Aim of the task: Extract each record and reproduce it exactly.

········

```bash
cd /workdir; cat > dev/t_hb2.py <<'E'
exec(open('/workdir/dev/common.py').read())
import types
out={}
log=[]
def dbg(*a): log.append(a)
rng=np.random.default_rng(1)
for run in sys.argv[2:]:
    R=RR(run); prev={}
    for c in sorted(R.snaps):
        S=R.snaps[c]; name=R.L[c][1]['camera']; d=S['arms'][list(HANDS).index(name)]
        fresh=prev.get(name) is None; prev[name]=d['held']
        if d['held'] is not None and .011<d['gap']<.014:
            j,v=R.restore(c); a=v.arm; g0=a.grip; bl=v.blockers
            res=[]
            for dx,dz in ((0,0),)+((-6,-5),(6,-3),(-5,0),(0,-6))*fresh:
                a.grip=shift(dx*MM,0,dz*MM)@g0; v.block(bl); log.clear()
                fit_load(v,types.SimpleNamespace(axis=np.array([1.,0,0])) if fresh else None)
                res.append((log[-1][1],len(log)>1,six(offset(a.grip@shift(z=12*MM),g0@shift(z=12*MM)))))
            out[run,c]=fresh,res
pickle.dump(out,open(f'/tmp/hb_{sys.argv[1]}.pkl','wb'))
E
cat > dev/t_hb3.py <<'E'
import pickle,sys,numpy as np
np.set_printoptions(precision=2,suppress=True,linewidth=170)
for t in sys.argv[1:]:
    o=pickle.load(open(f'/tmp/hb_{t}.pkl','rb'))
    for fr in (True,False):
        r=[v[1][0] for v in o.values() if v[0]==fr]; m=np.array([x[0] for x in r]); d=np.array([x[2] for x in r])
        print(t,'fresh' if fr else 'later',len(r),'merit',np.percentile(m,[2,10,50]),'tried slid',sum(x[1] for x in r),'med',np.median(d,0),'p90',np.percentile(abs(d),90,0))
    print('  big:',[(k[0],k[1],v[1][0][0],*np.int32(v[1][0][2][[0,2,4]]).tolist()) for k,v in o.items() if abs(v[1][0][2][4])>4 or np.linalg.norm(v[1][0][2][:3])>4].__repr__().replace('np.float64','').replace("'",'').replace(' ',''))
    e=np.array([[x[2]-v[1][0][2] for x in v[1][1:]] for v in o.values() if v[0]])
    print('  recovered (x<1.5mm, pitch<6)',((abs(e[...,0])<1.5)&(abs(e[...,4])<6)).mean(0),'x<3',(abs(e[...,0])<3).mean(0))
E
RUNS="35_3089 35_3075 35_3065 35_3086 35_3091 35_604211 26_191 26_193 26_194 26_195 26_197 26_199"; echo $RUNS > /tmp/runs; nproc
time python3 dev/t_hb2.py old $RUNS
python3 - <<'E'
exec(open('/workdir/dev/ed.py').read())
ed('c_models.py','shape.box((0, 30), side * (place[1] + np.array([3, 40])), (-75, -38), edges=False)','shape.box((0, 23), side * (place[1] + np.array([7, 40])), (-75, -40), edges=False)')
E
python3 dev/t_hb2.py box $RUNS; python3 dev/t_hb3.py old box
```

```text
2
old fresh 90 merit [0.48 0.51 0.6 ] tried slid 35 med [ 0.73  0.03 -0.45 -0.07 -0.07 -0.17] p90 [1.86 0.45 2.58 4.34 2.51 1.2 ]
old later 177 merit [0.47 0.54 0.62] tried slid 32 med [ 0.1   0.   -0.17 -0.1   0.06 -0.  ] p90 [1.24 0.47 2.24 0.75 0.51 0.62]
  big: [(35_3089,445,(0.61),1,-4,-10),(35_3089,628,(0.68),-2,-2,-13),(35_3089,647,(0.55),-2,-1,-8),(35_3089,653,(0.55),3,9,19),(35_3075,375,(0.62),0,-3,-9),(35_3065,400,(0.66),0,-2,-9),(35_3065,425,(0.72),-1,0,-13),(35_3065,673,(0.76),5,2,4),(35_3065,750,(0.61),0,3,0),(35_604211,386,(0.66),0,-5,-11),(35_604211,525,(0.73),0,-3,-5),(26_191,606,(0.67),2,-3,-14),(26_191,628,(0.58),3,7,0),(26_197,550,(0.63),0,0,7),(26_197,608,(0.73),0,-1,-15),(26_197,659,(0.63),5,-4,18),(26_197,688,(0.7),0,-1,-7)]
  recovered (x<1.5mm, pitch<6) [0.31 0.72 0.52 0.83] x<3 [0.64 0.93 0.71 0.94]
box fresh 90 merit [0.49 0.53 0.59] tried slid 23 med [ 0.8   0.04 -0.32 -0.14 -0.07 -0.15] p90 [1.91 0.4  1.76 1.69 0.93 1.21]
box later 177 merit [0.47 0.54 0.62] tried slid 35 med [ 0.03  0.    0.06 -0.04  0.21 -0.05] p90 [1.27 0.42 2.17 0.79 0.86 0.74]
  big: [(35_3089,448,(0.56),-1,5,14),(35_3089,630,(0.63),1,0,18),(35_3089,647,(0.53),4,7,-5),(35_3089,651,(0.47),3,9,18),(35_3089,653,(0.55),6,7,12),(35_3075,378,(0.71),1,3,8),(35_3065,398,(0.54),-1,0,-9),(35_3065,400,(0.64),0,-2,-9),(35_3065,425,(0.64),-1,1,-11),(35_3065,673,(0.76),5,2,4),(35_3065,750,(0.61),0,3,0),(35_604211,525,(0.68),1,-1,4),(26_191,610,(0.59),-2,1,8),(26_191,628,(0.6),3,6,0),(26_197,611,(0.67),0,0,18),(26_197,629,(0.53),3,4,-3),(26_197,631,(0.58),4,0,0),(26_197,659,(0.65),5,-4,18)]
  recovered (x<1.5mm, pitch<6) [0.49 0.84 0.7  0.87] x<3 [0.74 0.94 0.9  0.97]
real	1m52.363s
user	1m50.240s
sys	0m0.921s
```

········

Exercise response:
```bash
cd /workdir; cat > dev/t_hb2.py <<'E'
exec(open('/workdir/dev/common.py').read())
import types
out={}
log=[]
def dbg(*a): log.append(a)
rng=np.random.default_rng(1)
for run in sys.argv[2:]:
    R=RR(run); prev={}
    for c in sorted(R.snaps):
        S=R.snaps[c]; name=R.L[c][1]['camera']; d=S['arms'][list(HANDS).index(name)]
        fresh=prev.get(name) is None; prev[name]=d['held']
        if d['held'] is not None and .011<d['gap']<.014:
            j,v=R.restore(c); a=v.arm; g0=a.grip; bl=v.blockers
            res=[]
            for dx,dz in ((0,0),)+((-6,-5),(6,-3),(-5,0),(0,-6))*fresh:
                a.grip=shift(dx*MM,0,dz*MM)@g0; v.block(bl); log.clear()
                fit_load(v,types.SimpleNamespace(axis=np.array([1.,0,0])) if fresh else None)
                res.append((log[-1][1],len(log)>1,six(offset(a.grip@shift(z=12*MM),g0@shift(z=12*MM)))))
            out[run,c]=fresh,res
pickle.dump(out,open(f'/tmp/hb_{sys.argv[1]}.pkl','wb'))
E
cat > dev/t_hb3.py <<'E'
import pickle,sys,numpy as np
np.set_printoptions(precision=2,suppress=True,linewidth=170)
for t in sys.argv[1:]:
    o=pickle.load(open(f'/tmp/hb_{t}.pkl','rb'))
    for fr in (True,False):
        r=[v[1][0] for v in o.values() if v[0]==fr]; m=np.array([x[0] for x in r]); d=np.array([x[2] for x in r])
        print(t,'fresh' if fr else 'later',len(r),'merit',np.percentile(m,[2,10,50]),'tried slid',sum(x[1] for x in r),'med',np.median(d,0),'p90',np.percentile(abs(d),90,0))
    print('  big:',[(k[0],k[1],v[1][0][0],*np.int32(v[1][0][2][[0,2,4]]).tolist()) for k,v in o.items() if abs(v[1][0][2][4])>4 or np.linalg.norm(v[1][0][2][:3])>4].__repr__().replace('np.float64','').replace("'",'').replace(' ',''))
    e=np.array([[x[2]-v[1][0][2] for x in v[1][1:]] for v in o.values() if v[0]])
    print('  recovered (x<1.5mm, pitch<6)',((abs(e[...,0])<1.5)&(abs(e[...,4])<6)).mean(0),'x<3',(abs(e[...,0])<3).mean(0))
E
RUNS="35_3089 35_3075 35_3065 35_3086 35_3091 35_604211 26_191 26_193 26_194 26_195 26_197 26_199"; echo $RUNS > /tmp/runs; nproc
time python3 dev/t_hb2.py old $RUNS
python3 - <<'E'
exec(open('/workdir/dev/ed.py').read())
ed('c_models.py','shape.box((0, 30), side * (place[1] + np.array([3, 40])), (-75, -38), edges=False)','shape.box((0, 23), side * (place[1] + np.array([7, 40])), (-75, -40), edges=False)')
E
python3 dev/t_hb2.py box $RUNS; python3 dev/t_hb3.py old box
```

```text
2
old fresh 90 merit [0.48 0.51 0.6 ] tried slid 35 med [ 0.73  0.03 -0.45 -0.07 -0.07 -0.17] p90 [1.86 0.45 2.58 4.34 2.51 1.2 ]
old later 177 merit [0.47 0.54 0.62] tried slid 32 med [ 0.1   0.   -0.17 -0.1   0.06 -0.  ] p90 [1.24 0.47 2.24 0.75 0.51 0.62]
  big: [(35_3089,445,(0.61),1,-4,-10),(35_3089,628,(0.68),-2,-2,-13),(35_3089,647,(0.55),-2,-1,-8),(35_3089,653,(0.55),3,9,19),(35_3075,375,(0.62),0,-3,-9),(35_3065,400,(0.66),0,-2,-9),(35_3065,425,(0.72),-1,0,-13),(35_3065,673,(0.76),5,2,4),(35_3065,750,(0.61),0,3,0),(35_604211,386,(0.66),0,-5,-11),(35_604211,525,(0.73),0,-3,-5),(26_191,606,(0.67),2,-3,-14),(26_191,628,(0.58),3,7,0),(26_197,550,(0.63),0,0,7),(26_197,608,(0.73),0,-1,-15),(26_197,659,(0.63),5,-4,18),(26_197,688,(0.7),0,-1,-7)]
  recovered (x<1.5mm, pitch<6) [0.31 0.72 0.52 0.83] x<3 [0.64 0.93 0.71 0.94]
box fresh 90 merit [0.49 0.53 0.59] tried slid 23 med [ 0.8   0.04 -0.32 -0.14 -0.07 -0.15] p90 [1.91 0.4  1.76 1.69 0.93 1.21]
box later 177 merit [0.47 0.54 0.62] tried slid 35 med [ 0.03  0.    0.06 -0.04  0.21 -0.05] p90 [1.27 0.42 2.17 0.79 0.86 0.74]
  big: [(35_3089,448,(0.56),-1,5,14),(35_3089,630,(0.63),1,0,18),(35_3089,647,(0.53),4,7,-5),(35_3089,651,(0.47),3,9,18),(35_3089,653,(0.55),6,7,12),(35_3075,378,(0.71),1,3,8),(35_3065,398,(0.54),-1,0,-9),(35_3065,400,(0.64),0,-2,-9),(35_3065,425,(0.64),-1,1,-11),(35_3065,673,(0.76),5,2,4),(35_3065,750,(0.61),0,3,0),(35_604211,525,(0.68),1,-1,4),(26_191,610,(0.59),-2,1,8),(26_191,628,(0.6),3,6,0),(26_197,611,(0.67),0,0,18),(26_197,629,(0.53),3,4,-3),(26_197,631,(0.58),4,0,0),(26_197,659,(0.65),5,-4,18)]
  recovered (x<1.5mm, pitch<6) [0.49 0.84 0.7  0.87] x<3 [0.74 0.94 0.9  0.97]
real	1m52.363s
user	1m50.240s
sys	0m0.921s
```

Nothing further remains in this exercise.